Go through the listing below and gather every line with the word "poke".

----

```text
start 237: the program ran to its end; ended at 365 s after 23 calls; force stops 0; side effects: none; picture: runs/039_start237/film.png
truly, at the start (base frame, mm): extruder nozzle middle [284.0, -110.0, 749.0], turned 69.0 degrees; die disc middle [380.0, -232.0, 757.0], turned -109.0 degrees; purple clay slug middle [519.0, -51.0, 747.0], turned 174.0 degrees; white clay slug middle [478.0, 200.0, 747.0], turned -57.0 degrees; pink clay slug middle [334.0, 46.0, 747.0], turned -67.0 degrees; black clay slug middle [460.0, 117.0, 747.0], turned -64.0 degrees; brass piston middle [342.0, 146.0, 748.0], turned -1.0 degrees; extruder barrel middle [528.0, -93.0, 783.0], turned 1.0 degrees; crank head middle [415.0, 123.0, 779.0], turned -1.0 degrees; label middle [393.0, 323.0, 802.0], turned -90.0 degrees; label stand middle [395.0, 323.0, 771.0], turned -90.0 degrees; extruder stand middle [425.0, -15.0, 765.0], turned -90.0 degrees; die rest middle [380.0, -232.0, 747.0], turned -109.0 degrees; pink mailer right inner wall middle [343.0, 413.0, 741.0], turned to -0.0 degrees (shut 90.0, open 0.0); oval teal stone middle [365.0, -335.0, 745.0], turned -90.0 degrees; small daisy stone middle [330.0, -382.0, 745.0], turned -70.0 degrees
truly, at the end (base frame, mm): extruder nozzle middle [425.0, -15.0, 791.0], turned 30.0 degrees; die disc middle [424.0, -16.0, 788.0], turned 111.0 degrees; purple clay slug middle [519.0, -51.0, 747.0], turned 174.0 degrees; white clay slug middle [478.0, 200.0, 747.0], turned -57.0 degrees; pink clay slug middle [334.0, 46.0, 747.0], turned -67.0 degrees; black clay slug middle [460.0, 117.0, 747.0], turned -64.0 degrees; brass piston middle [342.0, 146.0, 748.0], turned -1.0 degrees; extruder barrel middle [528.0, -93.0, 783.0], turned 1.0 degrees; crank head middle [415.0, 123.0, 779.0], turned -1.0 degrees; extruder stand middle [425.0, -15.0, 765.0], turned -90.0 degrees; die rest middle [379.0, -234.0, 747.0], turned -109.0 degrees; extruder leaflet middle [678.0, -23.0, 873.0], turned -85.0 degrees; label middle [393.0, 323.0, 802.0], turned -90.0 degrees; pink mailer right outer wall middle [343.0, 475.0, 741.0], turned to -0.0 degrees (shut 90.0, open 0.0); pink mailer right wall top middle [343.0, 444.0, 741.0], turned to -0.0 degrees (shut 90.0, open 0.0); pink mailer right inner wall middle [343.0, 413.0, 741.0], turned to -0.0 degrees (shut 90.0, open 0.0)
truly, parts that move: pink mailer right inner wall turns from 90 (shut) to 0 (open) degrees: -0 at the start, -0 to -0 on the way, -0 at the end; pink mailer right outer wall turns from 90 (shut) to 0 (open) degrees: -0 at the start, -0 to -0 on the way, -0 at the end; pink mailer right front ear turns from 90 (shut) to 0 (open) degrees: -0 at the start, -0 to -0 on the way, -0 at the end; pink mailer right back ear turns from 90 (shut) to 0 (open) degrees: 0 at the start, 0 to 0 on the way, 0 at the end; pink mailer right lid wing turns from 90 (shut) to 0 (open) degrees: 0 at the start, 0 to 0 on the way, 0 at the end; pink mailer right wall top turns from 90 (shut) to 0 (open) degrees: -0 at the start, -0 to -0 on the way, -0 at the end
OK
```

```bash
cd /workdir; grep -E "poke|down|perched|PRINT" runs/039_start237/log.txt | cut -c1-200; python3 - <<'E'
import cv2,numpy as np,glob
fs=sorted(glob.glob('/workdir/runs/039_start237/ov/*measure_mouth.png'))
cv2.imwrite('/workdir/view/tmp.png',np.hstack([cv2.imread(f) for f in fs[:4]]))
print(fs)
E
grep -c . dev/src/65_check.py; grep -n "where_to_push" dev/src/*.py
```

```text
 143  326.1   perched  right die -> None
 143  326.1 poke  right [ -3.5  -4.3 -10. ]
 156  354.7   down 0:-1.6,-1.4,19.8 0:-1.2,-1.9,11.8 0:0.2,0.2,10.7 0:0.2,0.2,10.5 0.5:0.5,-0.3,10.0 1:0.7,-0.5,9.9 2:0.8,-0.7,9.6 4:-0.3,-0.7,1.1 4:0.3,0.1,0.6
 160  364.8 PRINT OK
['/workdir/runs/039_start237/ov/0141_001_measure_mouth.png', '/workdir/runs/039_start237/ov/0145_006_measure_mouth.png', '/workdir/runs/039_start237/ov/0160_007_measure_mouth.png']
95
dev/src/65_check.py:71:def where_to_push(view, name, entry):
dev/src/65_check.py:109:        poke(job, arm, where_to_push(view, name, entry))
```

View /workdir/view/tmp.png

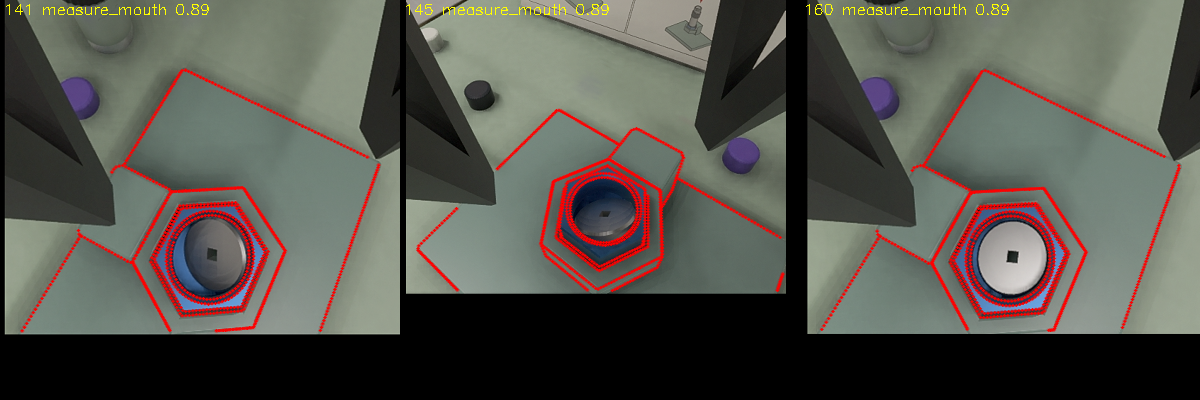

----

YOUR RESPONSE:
cd /workdir; grep -E "poke|down|perched|PRINT" runs/039_start237/log.txt | cut -c1-200; python3 - <<'E'
 143  326.1 poke  right [ -3.5  -4.3 -10. ]
dev/src/65_check.py:109:        poke(job, arm, where_to_push(view, name, entry))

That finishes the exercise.